Seigneur qu’est ce que je fous ? Il se passe quoi ici ? Le mantra fait un vacarme dans ma tête, comme une sirène, encore et encore, alors que j’enfonce mes ongles dans sa nuque pour le tenir là, et que nous nous battons à travers un b****r. Plus mon corps est rouge de la chaleur entre nous, et plus celle-ci enflamme la fureur s’élevant en moi. Je déteste Everett Shwartz de tout mon souffle, et lorsqu’il m’embrasse, c’est comme s’il absorbait cette haine, puis la recrachait, l’utilisait pour alimenter la guerre tambourinant de nos pulsations alors que nous nous battons. Et c’est une entremelée de lutte et de bagarre presqu’à l’état sauvage.
L’audacieux Everett, avec ses larges mains prend le creux de mes reins et me tire contre lui, tellement proche que la menthe de son soin après-rasage n’est pas uniquement ce que j’arrive à sentir. Il porte de toute évidence du parfum, quelque chose d’acide, comme des agrumes. C’est agréable — trop agréable pour Everett. La dernière chose que je souhaite, c’est d’être bercée par un arôme agréable, je me retire donc de son b****r et tire sa tête en arrière par ses cheveux. J’enfonce mes dents sur le côté de son cou.
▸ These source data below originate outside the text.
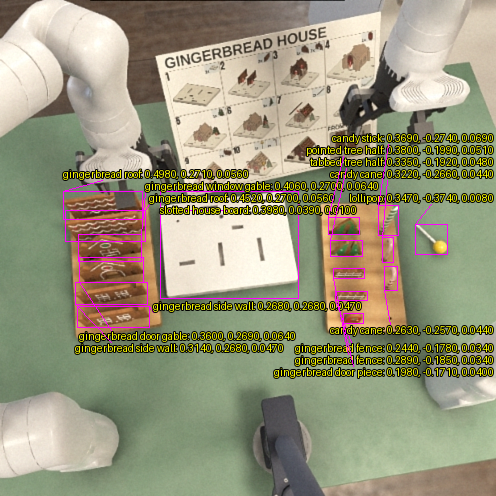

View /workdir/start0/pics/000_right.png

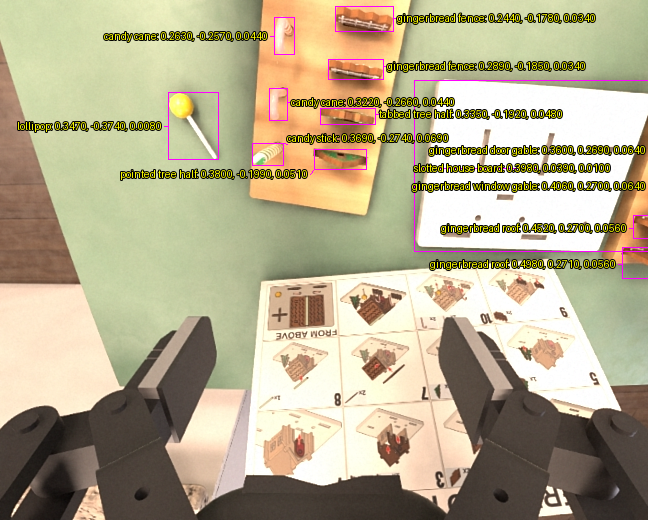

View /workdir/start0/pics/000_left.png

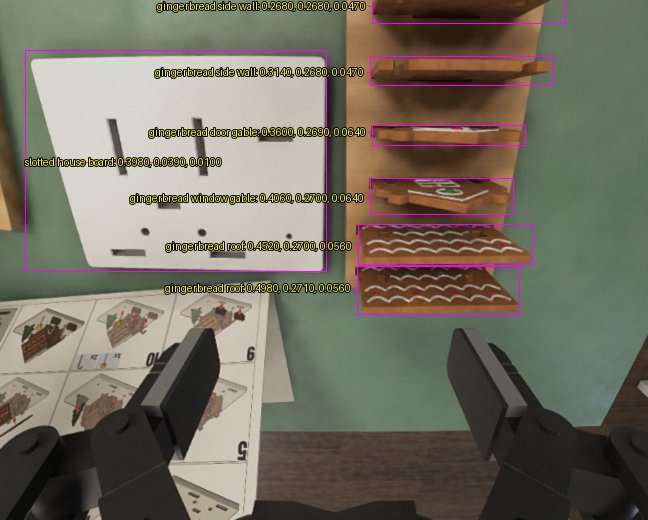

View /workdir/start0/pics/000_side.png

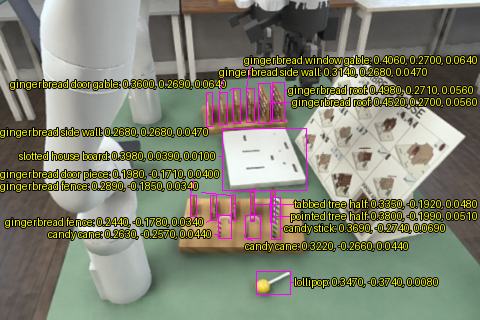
Le grognement profond provenant de l’estomac qui sort de Everett me fait presque sursauter en le relâchant, mais il ne retire pas sa mains placée derrière mon dos, me contraignant à rester collée contre lui.
Je le sens dur en dessous. Je veux être dégoutée, mais mon corps vibre suite à cette prise de conscience. Même si je déteste le reconnaitre, il n’est pas le seul à souffrir d’excitation à présent.
C’était quand la dernière fois que j’ai été excité de la sorte ? Non, je ne dois pas y penser. Je n’ai simplement jamais eu le temps pour… tout cela. J’en ai même rarement eu, ne serait-ce que dans l’intimité de ma chambre, et encore moins avec d’autres personnes. Je n’ai jamais vraiment cru en la sainteté du s**e, mais ça n’importe probablement pas étant donné que je n’ai jamais véritablement eu le temps ni l’énergie de l’atteindre. C’est probablement une bonne chose, puisque la première fois que je m’en vais faire l’expérience avec quelqu’un se révèle être échange quasi primitif de s**e et de haine.
« Il s’agit donc d’un oui ? », dit-il comme s’il n’avait toujours pas récupéré son souffle. Bien. Je suis plus que lasse de son impudence.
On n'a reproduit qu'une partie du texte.